Published: Sep 16, 2009 02:00 AM
Modified: Sep 14, 2009 04:49 PM
Voters go to the polls in just a few short weeks to determine who will fill four seats on the Wake County Board of Education.
The hot topic this campaign season has, without a doubt, been the county's diversity program, which helps spread out pockets of poverty so as to limit the divide between wealthy communities and their poorer cousins.
Last week's forum between Chris Malone, Rita Rakestraw and Debbie Vair, rarely strayed from that topic.
But the truth is, we should be electing school board members on a much broader scale of criteria.
Among other important measuring sticks, voters should consider topics as far-reaching as how the candidates will attack dropout rates and how the candidates will represent school interests in their dealings with Wake County commissioners.
Dropouts cost everyone. They are more likely to need public assistance as adults. That means the rest of us will pay our tax dollars into retraining efforts and other human service programs that should be reserved for people who find themselves at the mercy of public largesse through no fault of their own.
Dealing with county commissioners has long been a tricky task.

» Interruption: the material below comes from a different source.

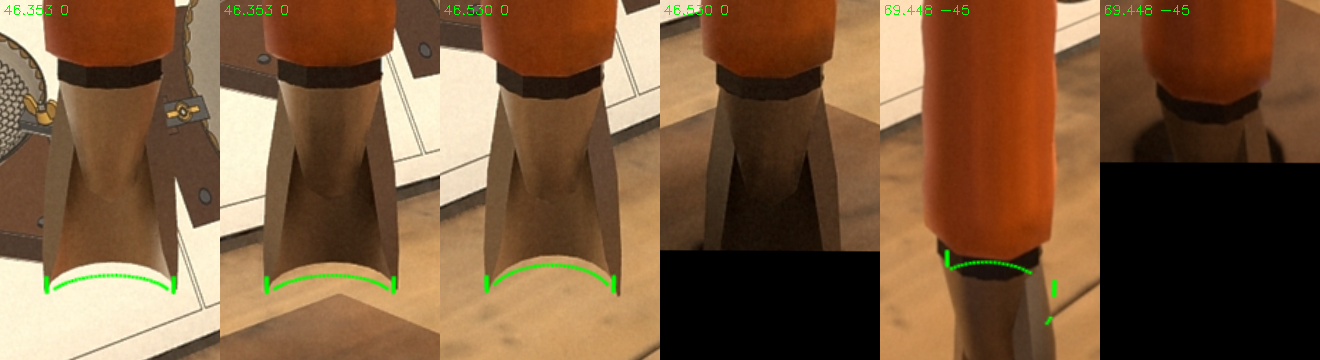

County commissioners watch each year as a hulking portion of their revenues are gobbled up by the school system for expenses county commissioners can't control.
The relationship between the two boards has been icy at best and that's bad for everyone when politics becomes more important that sound public policy.
For all the noise devoted to diversity policy, it's been hard to learn much else that would allow the voters to put the best candidate in that seat come Election Day.